Il avait sorti sa première mixtape en 2005, “Slauson Boy”, une quinzaine de projets depuis, et avait toujours refusé les avances des majors : il cherchait constamment à développer le “capitalisme noir” cher à James Brown en réinvestissant ses profits là où il avait grandi plutôt que de fuir comme tant d’autres le neighborhood pour une vie confortable et enviable mais déconnectée de ceux et celles qui ont contribué à t’élever.
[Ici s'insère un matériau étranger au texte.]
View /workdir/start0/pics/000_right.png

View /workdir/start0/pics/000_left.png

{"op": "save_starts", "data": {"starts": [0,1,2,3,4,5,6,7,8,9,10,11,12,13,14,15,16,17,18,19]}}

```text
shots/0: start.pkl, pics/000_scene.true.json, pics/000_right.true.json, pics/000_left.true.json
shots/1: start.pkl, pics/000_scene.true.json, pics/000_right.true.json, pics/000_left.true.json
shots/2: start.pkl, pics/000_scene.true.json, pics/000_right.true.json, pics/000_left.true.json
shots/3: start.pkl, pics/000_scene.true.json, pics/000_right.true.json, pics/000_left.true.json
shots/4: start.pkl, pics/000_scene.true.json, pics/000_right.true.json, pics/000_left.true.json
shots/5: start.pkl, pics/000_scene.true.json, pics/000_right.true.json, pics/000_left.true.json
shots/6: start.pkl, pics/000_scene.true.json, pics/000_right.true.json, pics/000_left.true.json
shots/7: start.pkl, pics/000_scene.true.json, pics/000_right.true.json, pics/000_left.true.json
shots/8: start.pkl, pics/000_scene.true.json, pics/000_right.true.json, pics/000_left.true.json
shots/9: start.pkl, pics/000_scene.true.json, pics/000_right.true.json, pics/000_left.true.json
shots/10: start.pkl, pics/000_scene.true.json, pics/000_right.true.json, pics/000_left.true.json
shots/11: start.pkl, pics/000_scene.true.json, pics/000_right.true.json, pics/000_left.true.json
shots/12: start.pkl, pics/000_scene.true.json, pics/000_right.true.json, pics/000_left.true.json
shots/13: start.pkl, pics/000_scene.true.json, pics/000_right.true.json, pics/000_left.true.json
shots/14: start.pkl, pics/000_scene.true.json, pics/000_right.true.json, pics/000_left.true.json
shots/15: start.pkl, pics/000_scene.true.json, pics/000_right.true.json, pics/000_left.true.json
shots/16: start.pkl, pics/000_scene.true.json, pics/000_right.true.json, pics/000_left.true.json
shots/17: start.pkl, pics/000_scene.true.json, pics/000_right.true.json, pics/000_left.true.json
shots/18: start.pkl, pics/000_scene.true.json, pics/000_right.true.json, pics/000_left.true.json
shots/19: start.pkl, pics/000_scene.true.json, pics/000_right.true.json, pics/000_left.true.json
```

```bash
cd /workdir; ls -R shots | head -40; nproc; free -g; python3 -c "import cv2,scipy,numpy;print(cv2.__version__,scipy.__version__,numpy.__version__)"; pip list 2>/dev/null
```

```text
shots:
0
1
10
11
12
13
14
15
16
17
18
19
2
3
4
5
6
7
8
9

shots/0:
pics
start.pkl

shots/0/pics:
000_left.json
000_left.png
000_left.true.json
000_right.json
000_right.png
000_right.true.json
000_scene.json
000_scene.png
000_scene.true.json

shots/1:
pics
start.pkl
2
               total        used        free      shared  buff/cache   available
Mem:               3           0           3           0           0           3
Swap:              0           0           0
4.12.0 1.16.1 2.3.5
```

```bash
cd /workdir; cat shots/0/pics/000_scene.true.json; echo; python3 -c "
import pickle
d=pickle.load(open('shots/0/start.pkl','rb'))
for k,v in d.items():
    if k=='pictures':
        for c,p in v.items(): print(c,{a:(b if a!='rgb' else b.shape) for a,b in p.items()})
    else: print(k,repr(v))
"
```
La “débrouillardise” de son pseudonyme était un credo ; il resterait un gangster, affilié jusqu’au bout aux Crips mais soucieux d’unité et d’apaisement, préférant faire front avec les foulards rouges contre l’ennemi commun Trump ou sa police raciste que d’attiser les guerres fratricides qui l’avaient jusque là épargné.

Nipsey cherchait à rassembler, lui qui semblait faire le trait d’union entre l’ancienne génération du gangsta rap, qui l’avait formé et reconnaissait en lui un digne successeur, et un renouveau plus conscient et sophistiqué façon TDE. Son rap était versatile, en accord avec sa personnalité : plein d’un spleen de voyou trop souvent endeuillé et de positivité combative, la voix éraillée par la weed et le struggle, capable de bangers rageurs autant quede douceurs lorgnant parfois sur le spoken word, il semblait pouvoir tout faire, aussi à l’aise sur du boom-bap soulful que sur les classiques de la west-coast, survolant les prods ratchet squelettiques à la DJ Mustard autant que les orchestrations plus lourdes et ornementées. Quand sa voix s’élevait, on n’entendait plus qu’elle, c’était à la fois facile et sur le fil, vulnérable et indestructible, feu et glace. 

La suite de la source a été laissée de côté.